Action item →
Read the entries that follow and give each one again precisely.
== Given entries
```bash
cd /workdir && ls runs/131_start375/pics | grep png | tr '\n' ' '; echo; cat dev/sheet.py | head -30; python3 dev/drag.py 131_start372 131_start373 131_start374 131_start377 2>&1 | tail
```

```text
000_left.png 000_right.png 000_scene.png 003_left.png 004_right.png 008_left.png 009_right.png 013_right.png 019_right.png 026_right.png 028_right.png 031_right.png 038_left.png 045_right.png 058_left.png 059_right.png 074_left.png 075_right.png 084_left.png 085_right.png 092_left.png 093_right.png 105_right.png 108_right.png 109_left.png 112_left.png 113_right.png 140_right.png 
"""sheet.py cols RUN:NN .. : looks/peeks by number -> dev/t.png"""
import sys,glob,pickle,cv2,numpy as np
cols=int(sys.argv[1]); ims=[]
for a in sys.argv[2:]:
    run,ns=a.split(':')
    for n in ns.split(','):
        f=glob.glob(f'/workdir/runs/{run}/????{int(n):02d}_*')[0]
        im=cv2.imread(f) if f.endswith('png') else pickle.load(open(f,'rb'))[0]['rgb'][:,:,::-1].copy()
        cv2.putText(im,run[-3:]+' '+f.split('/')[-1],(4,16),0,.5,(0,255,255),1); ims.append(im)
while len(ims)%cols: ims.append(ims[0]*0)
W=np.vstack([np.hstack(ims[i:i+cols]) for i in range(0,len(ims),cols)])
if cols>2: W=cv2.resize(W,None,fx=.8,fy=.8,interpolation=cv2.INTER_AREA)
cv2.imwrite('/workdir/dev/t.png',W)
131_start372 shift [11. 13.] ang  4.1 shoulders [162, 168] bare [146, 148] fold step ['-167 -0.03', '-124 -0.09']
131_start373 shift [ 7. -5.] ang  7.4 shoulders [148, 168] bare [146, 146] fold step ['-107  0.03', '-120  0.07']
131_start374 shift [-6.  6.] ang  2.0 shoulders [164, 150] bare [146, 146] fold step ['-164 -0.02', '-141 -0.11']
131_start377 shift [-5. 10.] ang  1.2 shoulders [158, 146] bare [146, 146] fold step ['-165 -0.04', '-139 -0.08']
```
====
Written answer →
```bash
cd /workdir && ls runs/131_start375/pics | grep png | tr '\n' ' '; echo; cat dev/sheet.py | head -30; python3 dev/drag.py 131_start372 131_start373 131_start374 131_start377 2>&1 | tail
```

```text
000_left.png 000_right.png 000_scene.png 003_left.png 004_right.png 008_left.png 009_right.png 013_right.png 019_right.png 026_right.png 028_right.png 031_right.png 038_left.png 045_right.png 058_left.png 059_right.png 074_left.png 075_right.png 084_left.png 085_right.png 092_left.png 093_right.png 105_right.png 108_right.png 109_left.png 112_left.png 113_right.png 140_right.png 
"""sheet.py cols RUN:NN .. : looks/peeks by number -> dev/t.png"""
import sys,glob,pickle,cv2,numpy as np
cols=int(sys.argv[1]); ims=[]
for a in sys.argv[2:]:
    run,ns=a.split(':')
    for n in ns.split(','):
        f=glob.glob(f'/workdir/runs/{run}/????{int(n):02d}_*')[0]
        im=cv2.imread(f) if f.endswith('png') else pickle.load(open(f,'rb'))[0]['rgb'][:,:,::-1].copy()
        cv2.putText(im,run[-3:]+' '+f.split('/')[-1],(4,16),0,.5,(0,255,255),1); ims.append(im)
while len(ims)%cols: ims.append(ims[0]*0)
W=np.vstack([np.hstack(ims[i:i+cols]) for i in range(0,len(ims),cols)])
if cols>2: W=cv2.resize(W,None,fx=.8,fy=.8,interpolation=cv2.INTER_AREA)
cv2.imwrite('/workdir/dev/t.png',W)
131_start372 shift [11. 13.] ang  4.1 shoulders [162, 168] bare [146, 148] fold step ['-167 -0.03', '-124 -0.09']
131_start373 shift [ 7. -5.] ang  7.4 shoulders [148, 168] bare [146, 146] fold step ['-107  0.03', '-120  0.07']
131_start374 shift [-6.  6.] ang  2.0 shoulders [164, 150] bare [146, 146] fold step ['-164 -0.02', '-141 -0.11']
131_start377 shift [-5. 10.] ang  1.2 shoulders [158, 146] bare [146, 146] fold step ['-165 -0.04', '-139 -0.08']
```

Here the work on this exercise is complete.